D’autres attendent que leur entreprise inexistante depuis le tsunami, les rappellent pour du travail. Le plancher est surélevé de cinquante centimètres, auquel sont posées des bâches orange, servant de tapis de sol et de matelas. Au plafond est pendue des moustiquaires. Nous pourrions penser à un camp de jeunes en vacances. Les bâches orange, me diront-ils plus tard très sérieusement, servaient à l’emballage des corps après le tsunami, la fermeture éclair n’étant pas visible.
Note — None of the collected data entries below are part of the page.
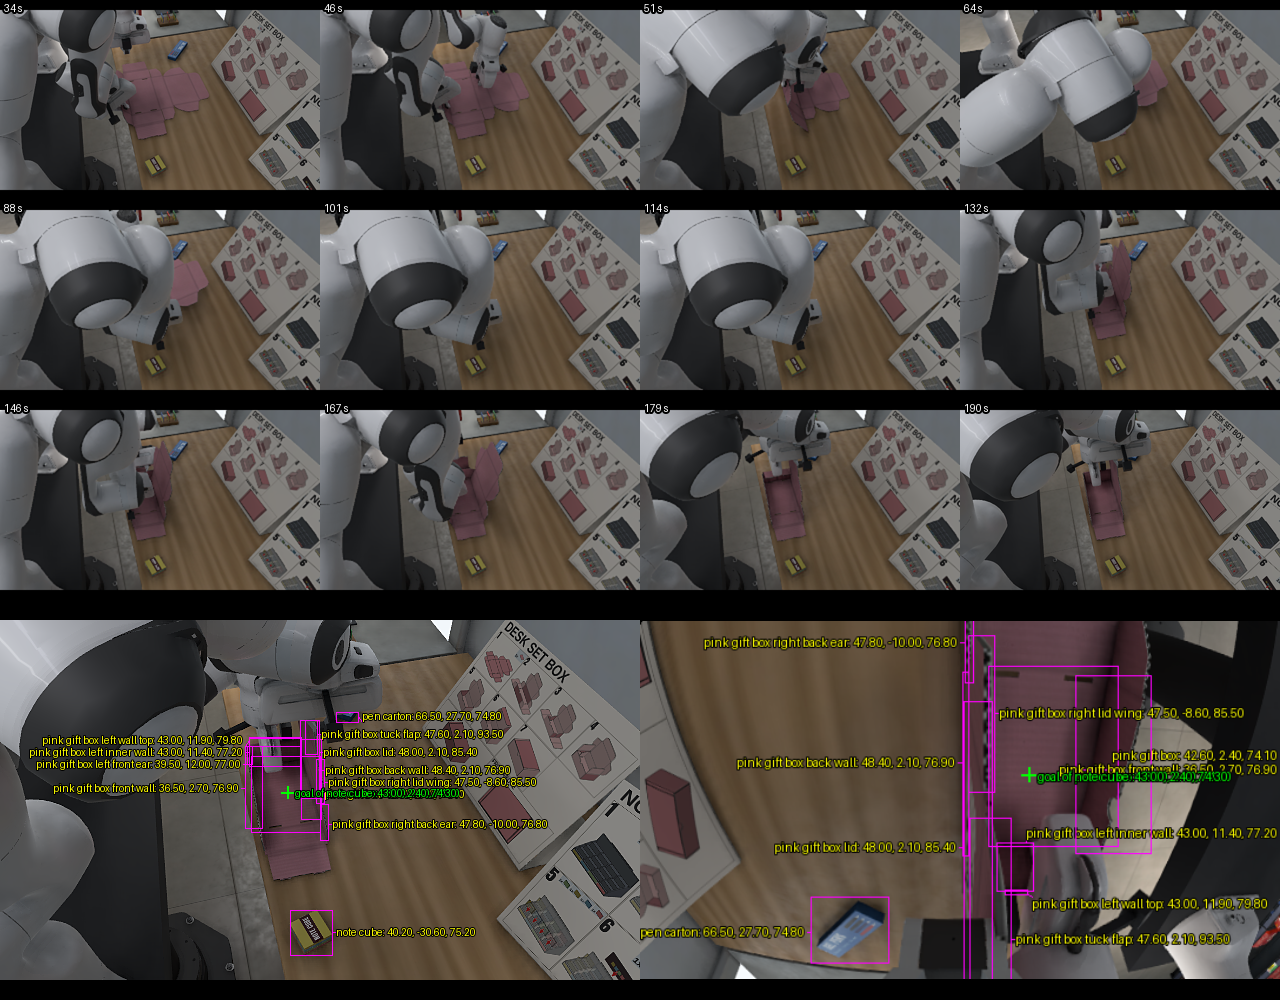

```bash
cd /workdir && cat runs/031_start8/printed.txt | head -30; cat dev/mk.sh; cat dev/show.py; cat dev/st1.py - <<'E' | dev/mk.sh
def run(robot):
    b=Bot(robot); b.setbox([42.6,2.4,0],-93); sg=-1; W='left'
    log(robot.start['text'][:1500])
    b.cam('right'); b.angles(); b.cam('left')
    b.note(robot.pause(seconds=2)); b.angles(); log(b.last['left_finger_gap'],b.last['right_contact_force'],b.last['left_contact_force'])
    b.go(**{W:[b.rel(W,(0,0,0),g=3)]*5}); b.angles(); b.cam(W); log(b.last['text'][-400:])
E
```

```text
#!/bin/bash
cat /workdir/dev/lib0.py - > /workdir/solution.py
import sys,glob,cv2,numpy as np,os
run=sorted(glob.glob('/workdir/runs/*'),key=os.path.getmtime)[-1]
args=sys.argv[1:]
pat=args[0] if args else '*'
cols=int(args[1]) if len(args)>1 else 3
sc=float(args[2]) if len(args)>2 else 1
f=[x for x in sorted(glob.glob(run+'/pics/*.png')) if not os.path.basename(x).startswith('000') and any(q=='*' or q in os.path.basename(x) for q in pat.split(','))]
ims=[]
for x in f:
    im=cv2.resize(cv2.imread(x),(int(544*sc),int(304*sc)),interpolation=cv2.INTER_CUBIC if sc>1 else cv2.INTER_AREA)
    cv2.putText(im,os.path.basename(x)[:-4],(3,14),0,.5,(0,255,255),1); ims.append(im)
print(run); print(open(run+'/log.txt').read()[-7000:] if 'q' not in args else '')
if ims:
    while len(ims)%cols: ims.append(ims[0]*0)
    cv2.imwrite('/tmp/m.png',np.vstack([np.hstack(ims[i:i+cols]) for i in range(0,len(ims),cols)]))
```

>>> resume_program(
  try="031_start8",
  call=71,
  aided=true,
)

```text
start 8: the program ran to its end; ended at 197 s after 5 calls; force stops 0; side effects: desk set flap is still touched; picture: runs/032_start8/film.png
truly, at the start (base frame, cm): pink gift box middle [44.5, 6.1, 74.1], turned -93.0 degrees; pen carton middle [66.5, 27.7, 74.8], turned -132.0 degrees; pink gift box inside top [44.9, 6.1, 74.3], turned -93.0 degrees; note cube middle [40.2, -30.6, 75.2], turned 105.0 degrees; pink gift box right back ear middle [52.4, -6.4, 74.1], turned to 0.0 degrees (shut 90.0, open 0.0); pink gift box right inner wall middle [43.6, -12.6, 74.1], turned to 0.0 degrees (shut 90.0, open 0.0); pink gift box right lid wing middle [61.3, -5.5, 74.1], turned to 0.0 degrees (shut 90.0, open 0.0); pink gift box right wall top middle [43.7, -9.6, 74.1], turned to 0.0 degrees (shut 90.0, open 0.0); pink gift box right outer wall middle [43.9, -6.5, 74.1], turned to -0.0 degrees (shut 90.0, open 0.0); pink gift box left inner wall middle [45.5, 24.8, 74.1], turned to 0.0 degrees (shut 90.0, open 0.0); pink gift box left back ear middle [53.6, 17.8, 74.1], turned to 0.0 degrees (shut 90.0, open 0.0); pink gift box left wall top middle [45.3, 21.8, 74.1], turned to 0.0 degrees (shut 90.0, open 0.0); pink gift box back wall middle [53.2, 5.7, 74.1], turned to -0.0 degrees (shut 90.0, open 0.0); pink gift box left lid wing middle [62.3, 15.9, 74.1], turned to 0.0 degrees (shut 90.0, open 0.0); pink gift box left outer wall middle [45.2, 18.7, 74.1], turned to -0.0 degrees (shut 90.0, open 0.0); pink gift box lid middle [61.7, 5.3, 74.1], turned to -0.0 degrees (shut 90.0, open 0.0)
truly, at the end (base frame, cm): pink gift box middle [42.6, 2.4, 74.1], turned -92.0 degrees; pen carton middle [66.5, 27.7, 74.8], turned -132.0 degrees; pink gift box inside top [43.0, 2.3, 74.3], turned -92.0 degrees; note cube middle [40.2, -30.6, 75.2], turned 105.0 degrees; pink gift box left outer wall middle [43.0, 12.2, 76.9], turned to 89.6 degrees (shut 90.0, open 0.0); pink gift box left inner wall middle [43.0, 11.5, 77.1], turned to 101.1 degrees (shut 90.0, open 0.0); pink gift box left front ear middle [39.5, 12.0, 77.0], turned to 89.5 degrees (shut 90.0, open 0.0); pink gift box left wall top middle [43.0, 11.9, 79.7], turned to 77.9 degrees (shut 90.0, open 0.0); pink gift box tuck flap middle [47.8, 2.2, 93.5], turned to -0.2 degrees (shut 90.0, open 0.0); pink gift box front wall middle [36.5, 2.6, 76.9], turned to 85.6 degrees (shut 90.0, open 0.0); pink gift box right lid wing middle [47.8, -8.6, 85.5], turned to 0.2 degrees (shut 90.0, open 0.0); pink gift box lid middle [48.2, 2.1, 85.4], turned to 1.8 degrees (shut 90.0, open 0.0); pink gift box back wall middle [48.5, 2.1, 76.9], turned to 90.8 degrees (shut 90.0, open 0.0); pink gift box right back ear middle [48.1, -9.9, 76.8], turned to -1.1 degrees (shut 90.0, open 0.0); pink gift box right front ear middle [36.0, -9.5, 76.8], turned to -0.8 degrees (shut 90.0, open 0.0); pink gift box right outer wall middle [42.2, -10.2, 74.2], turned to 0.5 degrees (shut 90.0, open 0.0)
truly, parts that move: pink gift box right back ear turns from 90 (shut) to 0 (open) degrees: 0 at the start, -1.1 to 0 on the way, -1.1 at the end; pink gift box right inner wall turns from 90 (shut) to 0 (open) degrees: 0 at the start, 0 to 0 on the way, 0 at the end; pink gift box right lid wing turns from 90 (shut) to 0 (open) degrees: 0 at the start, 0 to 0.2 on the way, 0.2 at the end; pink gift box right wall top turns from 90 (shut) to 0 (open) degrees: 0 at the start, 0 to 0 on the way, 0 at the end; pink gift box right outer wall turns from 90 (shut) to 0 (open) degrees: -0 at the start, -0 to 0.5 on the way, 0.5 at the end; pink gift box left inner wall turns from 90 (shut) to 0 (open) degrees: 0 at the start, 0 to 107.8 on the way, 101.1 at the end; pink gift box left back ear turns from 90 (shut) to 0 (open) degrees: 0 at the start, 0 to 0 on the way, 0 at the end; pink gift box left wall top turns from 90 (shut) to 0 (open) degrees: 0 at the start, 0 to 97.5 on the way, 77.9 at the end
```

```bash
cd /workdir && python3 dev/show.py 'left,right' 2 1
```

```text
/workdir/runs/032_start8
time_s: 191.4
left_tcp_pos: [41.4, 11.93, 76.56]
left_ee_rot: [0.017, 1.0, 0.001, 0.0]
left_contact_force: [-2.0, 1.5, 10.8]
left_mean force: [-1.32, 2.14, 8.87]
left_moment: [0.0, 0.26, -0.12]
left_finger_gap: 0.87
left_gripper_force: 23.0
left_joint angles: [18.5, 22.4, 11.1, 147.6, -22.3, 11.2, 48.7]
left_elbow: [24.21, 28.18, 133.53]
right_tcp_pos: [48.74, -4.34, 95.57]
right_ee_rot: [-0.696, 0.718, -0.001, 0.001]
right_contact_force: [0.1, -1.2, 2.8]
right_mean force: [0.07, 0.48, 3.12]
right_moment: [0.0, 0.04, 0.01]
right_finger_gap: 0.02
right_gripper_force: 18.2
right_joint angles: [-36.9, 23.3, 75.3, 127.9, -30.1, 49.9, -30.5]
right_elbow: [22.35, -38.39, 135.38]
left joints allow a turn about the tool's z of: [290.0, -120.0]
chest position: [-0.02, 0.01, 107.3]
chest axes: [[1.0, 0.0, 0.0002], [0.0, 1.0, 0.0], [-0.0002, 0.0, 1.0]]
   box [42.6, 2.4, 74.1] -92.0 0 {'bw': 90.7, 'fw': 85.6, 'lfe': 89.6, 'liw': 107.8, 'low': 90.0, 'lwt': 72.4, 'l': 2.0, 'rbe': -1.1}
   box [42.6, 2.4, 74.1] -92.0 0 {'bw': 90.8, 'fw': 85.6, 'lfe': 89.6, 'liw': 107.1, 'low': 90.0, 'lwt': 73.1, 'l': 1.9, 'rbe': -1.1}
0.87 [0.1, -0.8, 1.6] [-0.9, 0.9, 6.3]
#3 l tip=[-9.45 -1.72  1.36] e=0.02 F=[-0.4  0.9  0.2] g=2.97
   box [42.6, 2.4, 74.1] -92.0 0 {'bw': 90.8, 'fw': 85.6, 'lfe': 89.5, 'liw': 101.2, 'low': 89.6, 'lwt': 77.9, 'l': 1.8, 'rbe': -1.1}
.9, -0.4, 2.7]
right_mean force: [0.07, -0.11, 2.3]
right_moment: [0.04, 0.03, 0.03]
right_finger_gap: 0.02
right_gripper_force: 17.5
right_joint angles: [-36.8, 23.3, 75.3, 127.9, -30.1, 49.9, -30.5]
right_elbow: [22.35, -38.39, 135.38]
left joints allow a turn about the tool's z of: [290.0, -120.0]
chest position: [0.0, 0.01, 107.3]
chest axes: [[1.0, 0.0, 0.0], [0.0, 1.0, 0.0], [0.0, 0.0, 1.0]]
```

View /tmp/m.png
L’alimentation n’est constituée que de nasi (riz) et d’ikan (poisson), acheté aux pêcheurs qui reprennent leurs activités, au port de Lampulo. Le soir, un feu de camp, attisé par des noix de coco et les déchets de plastique, radio-cassette avec chansons d’Iwan Fals, chanteur engagé indonésien, l’alcool de palme illégal (l’alcool est prohibé dans la province d’Aceh, par application de la loi du Coran), donne à cette place rudimentaire un air de solidarité. Certains regards sont vides, pleins d’images dans la tête qu’ils n’oublieront jamais.
Selon le bilan du ministère de la santé indonésien, 165 000 personnes ont trouvé la mort ou sont portées disparues dans le nord de l’île de Sumatra. 320 000 autres sont déplacées. Le soir venu, je m’endors en pleurant.